Seriously, the brand was called Royal Bitch.

Mike Smith
02-09-2006, 09:42 PM
Nobody wants their neighbours to know that they're too po' to afford the good stuff.

If anyone who drinks is running low on money, and thus can't afford the better drink, I propose to the drinker a good measure for consideration: Guiness.

This fine drink can double as both food and drink, even marinade for food (which you won't need since you'll only be eating Guiness). Watch your budget decline and leave more room for more expensive drinks.

If you are one of those finicky health nuts that can't be bothered to go without fruit, veggies, and other foods with nutrients...There is no shame in drinking Nadie Ice. 'Tis a sweet mistress.

Zissou
02-09-2006, 10:18 PM
... but whiskey's quicker.


Suicide is slow with liquor.

Rachel Grey
02-09-2006, 10:22 PM
Suicide is slow with liquor.

Take a bottle and drown your sorrows.

nubly
02-09-2006, 10:24 PM
i cant get into drinking. tried it and just didnt turn out to be my thing

Captain Bones
02-09-2006, 10:53 PM
I decided to get some wine after I got paid today.
I would've bought something much harder, but I have to work tomorrow.
I prefer sweet drinks that will possibly kill me lol.
What about you?

P.S. I'm almost sure this has probably been done before, and if so,
http://i6.photobucket.com/albums/y239/teanyrican/Raeness/Picture236x.jpg
please forgive me.

oh Please.
I had two battles last night. a couple of martinies, a few beers.

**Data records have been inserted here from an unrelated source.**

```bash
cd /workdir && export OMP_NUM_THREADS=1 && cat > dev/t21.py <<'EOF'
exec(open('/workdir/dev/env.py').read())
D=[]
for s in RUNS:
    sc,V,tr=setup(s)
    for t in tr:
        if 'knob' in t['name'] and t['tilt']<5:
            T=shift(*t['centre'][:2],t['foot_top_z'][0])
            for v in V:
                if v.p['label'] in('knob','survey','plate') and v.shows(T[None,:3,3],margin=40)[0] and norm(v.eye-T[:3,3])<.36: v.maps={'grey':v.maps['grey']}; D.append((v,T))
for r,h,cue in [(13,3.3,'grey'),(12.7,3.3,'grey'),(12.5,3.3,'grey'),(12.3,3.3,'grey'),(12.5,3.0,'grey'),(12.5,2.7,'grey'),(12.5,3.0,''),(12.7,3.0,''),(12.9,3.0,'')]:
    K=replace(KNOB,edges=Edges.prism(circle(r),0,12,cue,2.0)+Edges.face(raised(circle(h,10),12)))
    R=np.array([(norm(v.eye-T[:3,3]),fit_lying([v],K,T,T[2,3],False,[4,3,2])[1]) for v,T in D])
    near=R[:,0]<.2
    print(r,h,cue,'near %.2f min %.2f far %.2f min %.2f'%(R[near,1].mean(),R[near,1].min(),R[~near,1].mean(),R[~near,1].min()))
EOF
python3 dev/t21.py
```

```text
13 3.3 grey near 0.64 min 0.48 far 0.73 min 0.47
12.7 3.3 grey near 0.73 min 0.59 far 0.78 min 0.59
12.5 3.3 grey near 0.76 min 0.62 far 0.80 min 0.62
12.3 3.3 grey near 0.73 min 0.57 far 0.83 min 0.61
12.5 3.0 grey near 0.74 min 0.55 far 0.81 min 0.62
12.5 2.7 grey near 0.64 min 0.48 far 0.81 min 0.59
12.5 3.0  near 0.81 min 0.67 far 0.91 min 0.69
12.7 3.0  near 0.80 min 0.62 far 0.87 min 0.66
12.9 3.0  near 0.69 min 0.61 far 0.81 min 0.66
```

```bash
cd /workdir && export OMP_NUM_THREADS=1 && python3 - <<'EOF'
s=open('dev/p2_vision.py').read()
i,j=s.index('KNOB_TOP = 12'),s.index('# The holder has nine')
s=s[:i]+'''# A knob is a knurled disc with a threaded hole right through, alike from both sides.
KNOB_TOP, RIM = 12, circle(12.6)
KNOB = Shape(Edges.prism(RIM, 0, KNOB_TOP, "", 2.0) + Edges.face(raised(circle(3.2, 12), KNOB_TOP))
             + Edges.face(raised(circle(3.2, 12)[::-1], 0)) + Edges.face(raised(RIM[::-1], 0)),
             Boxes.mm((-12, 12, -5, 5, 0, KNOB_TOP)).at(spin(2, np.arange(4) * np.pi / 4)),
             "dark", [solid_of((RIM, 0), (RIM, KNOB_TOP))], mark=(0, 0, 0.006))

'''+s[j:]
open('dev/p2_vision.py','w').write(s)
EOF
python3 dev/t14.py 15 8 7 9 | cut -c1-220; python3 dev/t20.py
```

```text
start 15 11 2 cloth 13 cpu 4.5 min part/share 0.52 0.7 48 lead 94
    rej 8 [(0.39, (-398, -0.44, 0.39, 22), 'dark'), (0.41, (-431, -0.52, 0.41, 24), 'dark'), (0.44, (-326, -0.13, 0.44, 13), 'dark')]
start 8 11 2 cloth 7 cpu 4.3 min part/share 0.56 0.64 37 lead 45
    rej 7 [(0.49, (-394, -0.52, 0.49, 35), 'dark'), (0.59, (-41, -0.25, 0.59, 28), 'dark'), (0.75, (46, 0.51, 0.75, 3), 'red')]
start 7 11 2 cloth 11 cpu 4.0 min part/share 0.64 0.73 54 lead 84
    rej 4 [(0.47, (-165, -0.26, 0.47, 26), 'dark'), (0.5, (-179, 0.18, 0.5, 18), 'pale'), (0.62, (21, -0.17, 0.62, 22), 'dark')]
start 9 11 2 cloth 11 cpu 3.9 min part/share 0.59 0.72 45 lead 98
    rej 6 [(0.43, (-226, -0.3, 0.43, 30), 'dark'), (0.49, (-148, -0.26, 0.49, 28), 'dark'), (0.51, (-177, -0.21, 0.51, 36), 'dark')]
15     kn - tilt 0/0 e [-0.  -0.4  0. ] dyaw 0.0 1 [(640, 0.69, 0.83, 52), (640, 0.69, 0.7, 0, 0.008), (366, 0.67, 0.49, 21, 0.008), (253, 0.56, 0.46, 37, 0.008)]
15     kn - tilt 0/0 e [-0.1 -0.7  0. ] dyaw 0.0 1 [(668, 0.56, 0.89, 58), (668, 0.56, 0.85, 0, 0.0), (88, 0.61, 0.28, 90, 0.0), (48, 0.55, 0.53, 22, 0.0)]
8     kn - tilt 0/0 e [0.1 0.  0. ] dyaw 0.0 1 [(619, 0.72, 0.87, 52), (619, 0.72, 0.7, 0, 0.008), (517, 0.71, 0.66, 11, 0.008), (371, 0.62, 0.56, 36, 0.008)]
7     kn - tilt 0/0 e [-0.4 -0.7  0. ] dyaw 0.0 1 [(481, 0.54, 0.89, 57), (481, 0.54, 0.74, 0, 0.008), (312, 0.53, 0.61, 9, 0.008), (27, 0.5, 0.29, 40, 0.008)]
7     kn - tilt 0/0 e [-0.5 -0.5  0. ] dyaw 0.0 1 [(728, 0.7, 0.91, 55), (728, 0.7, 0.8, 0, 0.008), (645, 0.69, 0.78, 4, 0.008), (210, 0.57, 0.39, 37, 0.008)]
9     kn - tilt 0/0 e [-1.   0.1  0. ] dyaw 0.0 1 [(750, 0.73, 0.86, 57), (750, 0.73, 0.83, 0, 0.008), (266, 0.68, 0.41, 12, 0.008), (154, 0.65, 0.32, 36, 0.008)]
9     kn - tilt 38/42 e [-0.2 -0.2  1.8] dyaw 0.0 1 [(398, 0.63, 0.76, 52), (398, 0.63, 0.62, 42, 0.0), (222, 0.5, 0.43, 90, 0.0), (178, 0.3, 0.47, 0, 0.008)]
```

Based on scientific evidence I can assure that the following is true:

Wine is not good for you.

(oh the pain)

hulahulk
02-09-2006, 10:54 PM
*walks into room, sees Howy*

Okay, this group is in good hands.


And as a bartender and consummate drinker, I must respond to the original post in that I prefer red wine. A nice cabernet savignon or merlot is sufficient. There are certainly plenty of good pinot noirs out there; and virtually hundreds of blends are out there right now that cover the entire spectrum.

Whites are good as well, but less versatile IMO. Although it does not matter to me if I have a white with salmon and a red with beef, for example. If I were to order a nice salmon dish, I think I'd actually prefer a red. Other fish, though, requires a white, of course.
As far as whites are concerned, I'm not a huge chardonnay fan, but I will drink it. I like reislings and pinot grigio's more than chardonnays. At work we have a nice Gavi (which by reputation are very light).

Dan Apodaca
02-10-2006, 01:38 AM
If you are one of those finicky health nuts that can't be bothered to go without fruit, veggies, and other foods with nutrients...There is no shame in drinking Nadie Ice. 'Tis a sweet mistress.

Here, here. When faced with times of low funds, it certainly does the trick.

Slam_Bradley
02-10-2006, 05:28 AM
Howy...let me know when the kids get their jammies on and go to bed. Then the adults can talk about real liquor.

Reminds me that I need another bottle of Woodfords.

Lubichev
02-10-2006, 05:41 AM
Knob Creek. Or Woodford. Or Blantons. The best thing about coming to America was discovering all the great burbons. And those three all come from just one state.

I loov Ameerika!

Rae Rodriguez
02-10-2006, 06:11 AM
I didn't necessarily mean "good" as in "very expensive". I just meant "good" as in, "doesn't taste shitty".
Ahh, okie dokie. :D

Rae Rodriguez
02-10-2006, 06:12 AM
Twentyfive eh? I all goes downhill for there. Take my word and live! Live damn it! LIVE while you still can!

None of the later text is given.